Ohio mom of two Kristen Hunger had an easy — make that ecstatic — experience naming her first two children, Colette and Weston, pictured above. But this time around? She can’t find a single name she loves….and she’s afraid she knows why.
It was bound to happen. After two pregnancies during which I fell madly, unwaveringly in love with two names, I find myself pregnant again. Except this time I’ve come down with a severe and I fear terminal case of Baby Name Desensitization Disorder.

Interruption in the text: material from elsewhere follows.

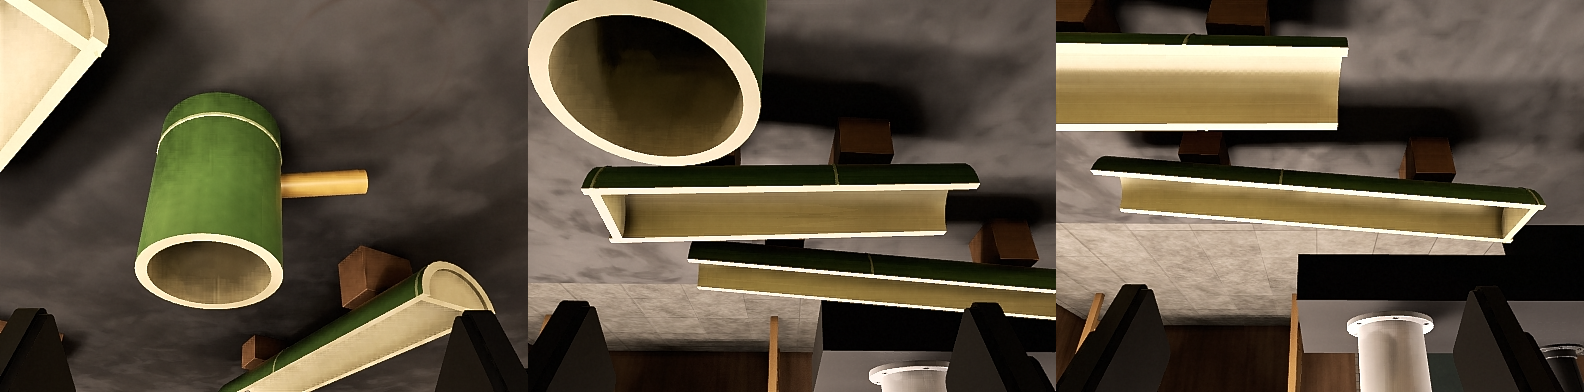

What exactly is BNDD? It is when you not only feel unexcited by any and every name, but you also feel apathetic and numb to the whole naming process! The disorder is aggravated by my background as a nanny, childcare employee, Sunday school teacher and nursery coordinator at our church. I have heard every name and know someone – or know someone who knows someone – who’s used it. No matter what I do, I can’t find a name that excites me the way my daughter’s “Colette” or my son’s “Weston” did.
When I discovered their names, I was instantly ready to get everything monogrammed. I didn’t even look at other names or ask random people their opinions! It was so easy to envision Colette and Weston as spirited youths growing into successful and thriving adults. Holding steady jobs and contributing to society.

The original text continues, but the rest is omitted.